Aufschlußreich ist die Bevölkerungsstatistik von 1834  ( > Tabelle ), weil in ihr die Kaufleute nach Gilden im Sinne des russischen Handels- und Steuerrechts aufgegliedert sind, so daß daraus in etwa deren Vermögenslage erkennbar wird.

         In diesem Zusammenhang ist auf einen grundsätzlichen, m. E. bisher wenig erforschten Unterschied hinzuweisen: Die Zugehörigkeit zu einer Gilde im Sinne des russischen Handels- und Steuerrechts hing vor allem von dem zur Besteuerung angegebenen Vermögen ab. Hingegen waren die Gilden, wie sie sich nach den deutschen Stadtrechten herausgebildet hatten, weniger Ausdruck von Besitzverhältnissen als vielmehr Kennzeichen eines sozialen Status innerhalb der ständisch gegliederten Gesellschaft. Deshalb gehörten z. B. die jüdischen Händler in Libau zwar einer der nach russischem Recht bestehenden Gilden an, nicht aber der “Großen Gilde”, also dem eigentlichen Kaufmannsstand.
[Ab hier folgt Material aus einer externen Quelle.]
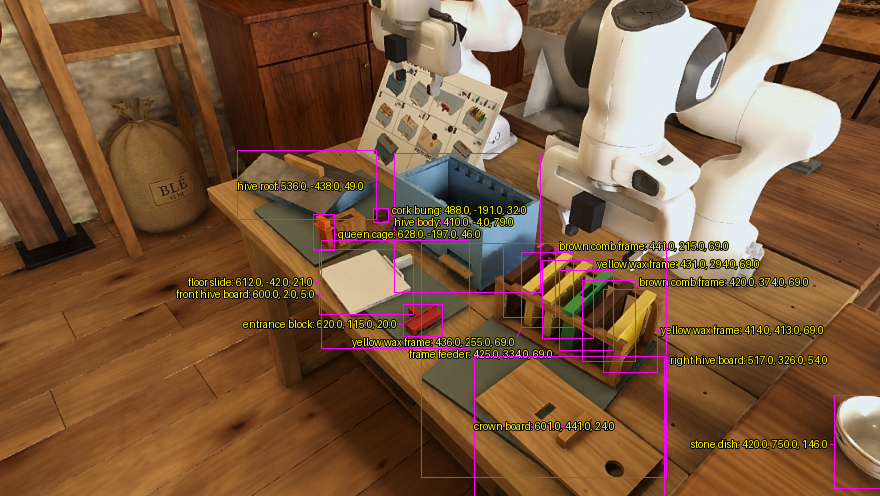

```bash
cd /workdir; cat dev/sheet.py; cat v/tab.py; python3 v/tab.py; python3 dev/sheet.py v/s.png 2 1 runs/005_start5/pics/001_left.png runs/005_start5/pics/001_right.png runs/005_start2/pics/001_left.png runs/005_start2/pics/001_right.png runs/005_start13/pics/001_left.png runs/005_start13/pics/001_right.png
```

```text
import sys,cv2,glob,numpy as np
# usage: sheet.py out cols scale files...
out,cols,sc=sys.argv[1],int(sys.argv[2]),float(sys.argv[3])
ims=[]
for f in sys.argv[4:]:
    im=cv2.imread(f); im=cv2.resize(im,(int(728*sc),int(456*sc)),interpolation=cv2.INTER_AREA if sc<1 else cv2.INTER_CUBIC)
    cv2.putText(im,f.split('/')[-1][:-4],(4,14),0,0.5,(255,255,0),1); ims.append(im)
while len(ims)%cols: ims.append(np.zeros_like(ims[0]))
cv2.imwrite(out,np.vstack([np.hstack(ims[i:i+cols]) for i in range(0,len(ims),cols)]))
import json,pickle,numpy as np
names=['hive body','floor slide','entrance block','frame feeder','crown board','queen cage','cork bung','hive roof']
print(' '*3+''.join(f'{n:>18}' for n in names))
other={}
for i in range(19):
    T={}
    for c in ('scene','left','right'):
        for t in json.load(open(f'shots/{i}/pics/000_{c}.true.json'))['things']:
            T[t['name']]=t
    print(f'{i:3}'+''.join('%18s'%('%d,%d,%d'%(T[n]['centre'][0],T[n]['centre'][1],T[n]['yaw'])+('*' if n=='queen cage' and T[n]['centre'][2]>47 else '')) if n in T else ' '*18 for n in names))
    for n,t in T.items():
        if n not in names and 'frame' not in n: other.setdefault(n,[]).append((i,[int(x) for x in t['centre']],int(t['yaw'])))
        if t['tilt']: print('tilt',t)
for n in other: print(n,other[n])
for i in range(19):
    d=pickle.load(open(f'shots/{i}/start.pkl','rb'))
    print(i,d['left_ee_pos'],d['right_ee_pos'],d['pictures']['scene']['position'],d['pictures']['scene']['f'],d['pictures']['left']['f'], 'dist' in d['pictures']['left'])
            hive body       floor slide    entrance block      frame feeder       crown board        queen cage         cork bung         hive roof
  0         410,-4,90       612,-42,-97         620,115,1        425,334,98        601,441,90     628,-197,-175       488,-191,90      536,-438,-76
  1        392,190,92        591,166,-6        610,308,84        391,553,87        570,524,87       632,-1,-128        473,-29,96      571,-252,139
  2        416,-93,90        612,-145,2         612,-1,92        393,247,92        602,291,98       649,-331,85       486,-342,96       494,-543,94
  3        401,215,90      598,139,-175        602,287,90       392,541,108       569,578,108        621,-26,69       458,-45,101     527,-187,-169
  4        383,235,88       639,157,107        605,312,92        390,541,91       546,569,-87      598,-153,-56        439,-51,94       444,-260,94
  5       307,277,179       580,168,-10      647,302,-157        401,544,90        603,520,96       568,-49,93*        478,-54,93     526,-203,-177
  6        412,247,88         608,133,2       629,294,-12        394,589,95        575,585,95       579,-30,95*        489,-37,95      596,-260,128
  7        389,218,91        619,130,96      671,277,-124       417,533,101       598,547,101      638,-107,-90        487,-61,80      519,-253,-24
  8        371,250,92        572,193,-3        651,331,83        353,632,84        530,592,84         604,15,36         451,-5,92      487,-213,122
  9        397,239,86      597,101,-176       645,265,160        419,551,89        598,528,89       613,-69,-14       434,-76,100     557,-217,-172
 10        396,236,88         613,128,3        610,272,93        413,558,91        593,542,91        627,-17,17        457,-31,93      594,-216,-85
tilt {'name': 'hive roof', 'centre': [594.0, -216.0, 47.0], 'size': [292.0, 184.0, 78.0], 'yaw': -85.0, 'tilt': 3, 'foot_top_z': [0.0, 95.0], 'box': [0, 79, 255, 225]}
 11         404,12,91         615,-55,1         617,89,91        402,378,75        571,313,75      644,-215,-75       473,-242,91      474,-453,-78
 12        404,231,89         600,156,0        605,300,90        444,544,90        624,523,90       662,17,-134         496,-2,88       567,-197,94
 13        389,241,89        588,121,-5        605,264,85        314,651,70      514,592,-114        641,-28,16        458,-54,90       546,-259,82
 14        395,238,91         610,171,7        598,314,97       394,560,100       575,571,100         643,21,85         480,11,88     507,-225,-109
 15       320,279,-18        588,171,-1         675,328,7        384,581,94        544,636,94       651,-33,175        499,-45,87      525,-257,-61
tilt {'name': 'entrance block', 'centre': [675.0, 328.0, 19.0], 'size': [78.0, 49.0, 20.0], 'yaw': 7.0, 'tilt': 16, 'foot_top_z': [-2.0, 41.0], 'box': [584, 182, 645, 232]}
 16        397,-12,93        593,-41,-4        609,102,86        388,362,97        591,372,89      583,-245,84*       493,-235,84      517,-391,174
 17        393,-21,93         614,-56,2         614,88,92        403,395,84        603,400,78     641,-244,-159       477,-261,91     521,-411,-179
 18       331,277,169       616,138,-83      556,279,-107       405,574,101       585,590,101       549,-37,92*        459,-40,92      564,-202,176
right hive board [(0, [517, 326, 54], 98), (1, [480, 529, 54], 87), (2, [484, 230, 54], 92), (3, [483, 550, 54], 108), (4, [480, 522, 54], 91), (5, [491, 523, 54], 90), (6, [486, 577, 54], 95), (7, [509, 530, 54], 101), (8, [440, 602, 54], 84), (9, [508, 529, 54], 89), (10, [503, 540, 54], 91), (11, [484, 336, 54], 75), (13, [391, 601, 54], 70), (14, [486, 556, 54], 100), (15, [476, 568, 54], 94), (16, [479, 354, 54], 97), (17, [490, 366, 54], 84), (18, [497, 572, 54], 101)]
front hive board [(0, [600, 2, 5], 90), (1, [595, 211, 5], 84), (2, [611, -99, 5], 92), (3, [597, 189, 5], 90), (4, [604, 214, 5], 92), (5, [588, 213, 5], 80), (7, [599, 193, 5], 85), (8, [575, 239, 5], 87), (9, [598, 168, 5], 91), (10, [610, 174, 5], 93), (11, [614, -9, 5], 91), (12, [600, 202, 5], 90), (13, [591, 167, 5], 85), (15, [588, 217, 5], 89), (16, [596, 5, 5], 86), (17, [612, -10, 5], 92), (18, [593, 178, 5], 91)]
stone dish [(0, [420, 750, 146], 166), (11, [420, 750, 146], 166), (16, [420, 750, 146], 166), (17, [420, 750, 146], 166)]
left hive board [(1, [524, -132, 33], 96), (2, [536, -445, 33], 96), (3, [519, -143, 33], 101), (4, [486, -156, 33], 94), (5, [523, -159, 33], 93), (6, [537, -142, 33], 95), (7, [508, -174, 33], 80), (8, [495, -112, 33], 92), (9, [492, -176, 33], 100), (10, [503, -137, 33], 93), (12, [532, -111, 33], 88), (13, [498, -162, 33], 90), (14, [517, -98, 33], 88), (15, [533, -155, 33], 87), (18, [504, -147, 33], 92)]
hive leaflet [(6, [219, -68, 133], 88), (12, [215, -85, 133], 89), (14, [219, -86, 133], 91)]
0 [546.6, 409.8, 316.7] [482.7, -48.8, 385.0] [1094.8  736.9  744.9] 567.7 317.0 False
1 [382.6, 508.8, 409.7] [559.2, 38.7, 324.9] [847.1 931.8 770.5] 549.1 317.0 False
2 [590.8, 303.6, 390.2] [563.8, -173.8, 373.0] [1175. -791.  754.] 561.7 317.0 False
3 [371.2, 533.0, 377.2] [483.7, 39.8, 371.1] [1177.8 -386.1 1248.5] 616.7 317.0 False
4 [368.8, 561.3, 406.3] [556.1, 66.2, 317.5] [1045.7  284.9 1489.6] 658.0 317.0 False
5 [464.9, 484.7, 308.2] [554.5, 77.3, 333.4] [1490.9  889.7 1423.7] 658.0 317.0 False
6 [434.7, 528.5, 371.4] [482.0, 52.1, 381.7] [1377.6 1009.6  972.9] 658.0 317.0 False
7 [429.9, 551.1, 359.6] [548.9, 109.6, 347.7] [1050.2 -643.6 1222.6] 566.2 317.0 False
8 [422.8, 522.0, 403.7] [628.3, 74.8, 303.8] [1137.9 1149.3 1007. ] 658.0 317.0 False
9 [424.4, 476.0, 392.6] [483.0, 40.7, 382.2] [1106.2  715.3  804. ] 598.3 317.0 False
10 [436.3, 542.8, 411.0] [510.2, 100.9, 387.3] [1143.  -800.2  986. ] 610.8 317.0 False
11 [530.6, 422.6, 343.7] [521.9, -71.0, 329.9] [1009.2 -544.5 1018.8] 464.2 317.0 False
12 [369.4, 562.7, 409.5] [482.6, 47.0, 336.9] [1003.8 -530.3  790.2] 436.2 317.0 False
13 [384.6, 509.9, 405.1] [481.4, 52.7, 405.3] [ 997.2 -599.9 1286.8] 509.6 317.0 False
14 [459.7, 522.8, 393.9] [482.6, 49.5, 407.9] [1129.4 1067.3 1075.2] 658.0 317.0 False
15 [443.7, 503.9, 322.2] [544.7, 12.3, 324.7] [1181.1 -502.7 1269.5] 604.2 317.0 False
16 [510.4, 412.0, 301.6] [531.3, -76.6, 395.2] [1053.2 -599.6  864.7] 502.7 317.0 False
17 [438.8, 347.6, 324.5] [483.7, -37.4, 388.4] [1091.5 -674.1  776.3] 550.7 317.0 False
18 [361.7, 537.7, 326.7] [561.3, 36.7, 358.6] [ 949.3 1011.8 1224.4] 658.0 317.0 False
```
Hingegen waren die wohlhabenden Libauer Fernhandelskaufleute ausnahmslos Mitglieder der Großen Gilde und deutscher Herkunft. >1<

Außer Stadt- und Zollbediensteten gab es in Libau verhältnismäßig wenig Beamte. Das hing damit zusammen, daß die für Libau zuständigen staatlichen Verwaltungs- und Gerichtsbehörden in Mitau (Gouvernementsregierung) oder in den kleinen Städten Hasenpoth (Oberhauptmannschaft) und Grobin (Hauptmannschaft bzw. Kreis) ihren Sitz hatten. 

Ganz im Gegensatz zu Mitau war der Adel zu jener Zeit in Libau kaum vertreten. Ein anonymer Verfasser schrieb dazu aus eigener Anschauung in einer baltischen Wochenschrift. “Wie in keiner Stadt Kurlands gab es hier (in Libau um 1820) einen tüchtigen Bürgerstand, der sich seines Werthes und seiner Kraft wohl bewußt war. Deswegen aber mied der Kurische Adel die Stadt und wählte sie nicht gern zum Aufenthalt. Wenn die Kurischen Städte treffend als Domestiken-Stuben und Absteigequartiere des Adels genannt worden sind, so galt das wenigstens damals noch nicht für Libau. Denn der hier herrschende selbstständige Geist der reichen Kaufherren und des biederen derben Gewerksmanns beleidigten seinen Stolz; Libau ist zum Glück keine Kreisstadt und daher auch nicht Sitz der Adelsbehörden. Das hat ihr den bürgerlichen Charakter bewahrt und ihr in früherer Zeit die Entwicklung des städtischen Gemeinwesens gesichert.” >2<

40 Jahre später, also um 1860, stellte der gleiche Autor fest, daß die Verhältnisse sich inzwischen grundlegend gewandelt hätten. Bedauernd meinte er, “daß das frühere Selbstgefühl des Mittelstandes” auch in Libau ver- schwunden sei und “daß auch sonst tüchtige Männer zu dem Umgange mit Adligen sich drängen, um sich gelegentlich von ihnen als Luft behandeln zu lassen”. >3<

Tiefgreifender waren jedoch die Veränderungen, die sich in der Sozialstruktur Libaus durch die Industrialisierung ergaben. Der Kaufmannsstand wurde mehr oder weniger abgelöst durch eine Unternehmerklasse, der ein zahlenmäßig stark zunehmendes Proletariat gegenüberstand. Soziale Ausein- andersetzungen, die während der russischen Revolution von 1905 einen ersten Höhepunkt erreichten, und und wachsender Nationalismus kündeten in den letzten Jahrzehnten vor dem 1. Weltkrieg auch in Libau von einer neuen Zeit.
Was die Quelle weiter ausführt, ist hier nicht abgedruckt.